JAFFNA and the NORTH is a place like no other in Sri Lanka. You could even be forgiven for thinking that you were in South India – except that Jaffna is way cleaner than India. Through the ages it has endured wars and occupation, from Tamil kings, to the Portuguese and the Dutch and, finally, the Liberation Tigers of Tamil Elam. Today the area is being reborn with a travel friendly straight road replacing the narrow one that meandered through small villages, new hotels and restaurants have been built to entice visitors to come and explore this last frontier.

The islands close off shore beckon intrepid explorers looking for a different experience of this small, but surprising, island.

The Jaffna peninsula is now attracting a growing number of foreign visitors keen to explore this very different part of the country. While the new road north, the A9, from Kandy to Jaffna gives a comfortable and faster than usual trip for Sri Lanka, many tourists find the trains from Colombo convenient and interesting.
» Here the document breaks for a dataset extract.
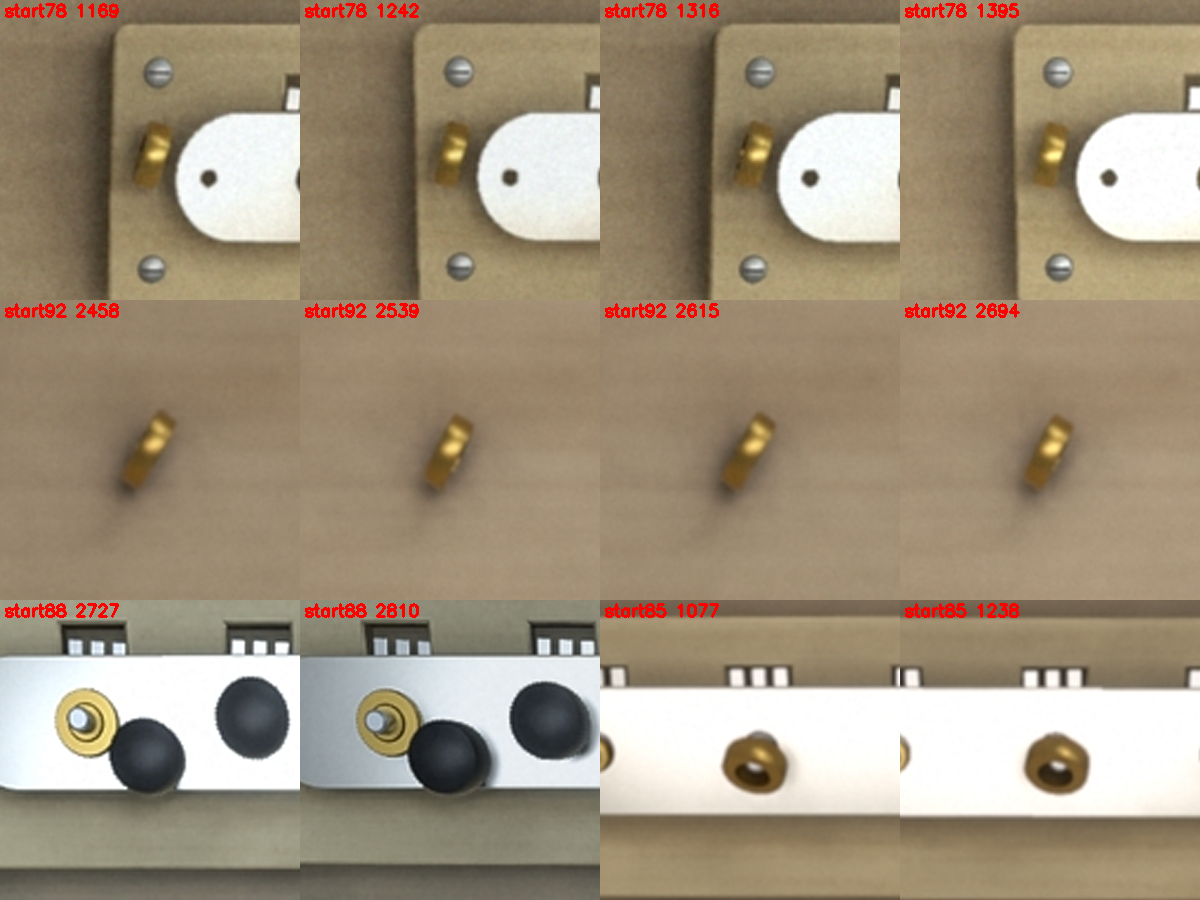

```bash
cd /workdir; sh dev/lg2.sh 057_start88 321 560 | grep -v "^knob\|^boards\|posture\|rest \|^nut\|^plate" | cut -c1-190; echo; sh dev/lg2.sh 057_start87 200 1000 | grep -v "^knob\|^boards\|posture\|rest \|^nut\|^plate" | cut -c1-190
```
Women, with or without a male companion, should not take the last two trains of the day as all or part of the journey is at night. Buses offer a far less comfortable trip than trains but are easy enough to get from Dambulla and Anuradhapura. You won’t find these timetables online so just ask locally or visit the main bus station a day or so before travel day to check the departure times.

However you travel, once you pass Vauvuniya you will notice the rebuilding and repopulating of this part of the country where the people and the land suffered for so long during the civil war. If you are being really adventurous and perhaps exploring the areas away from the more populated parts by bike, it would be best to get local advice about safety. The peninsula was heavily mined and, while a lot of work, often by female workers, has been done to clear these you don’t want to suddenly become another statistic.

It’s not only the dry, flat and often almost naked land that makes this part of the country so different. This is where women are highly visible at the front of the businesses as owners and managers, mostly because of the absence of a husband, father or brother as a consequence of war. On my recent but brief visit I took many photos of war smashed buildings and stagnating half finished new reconstructions and makeshift homes. Life is slowly but thankfully being regained and renewed with tourism being an important agent for this recovery.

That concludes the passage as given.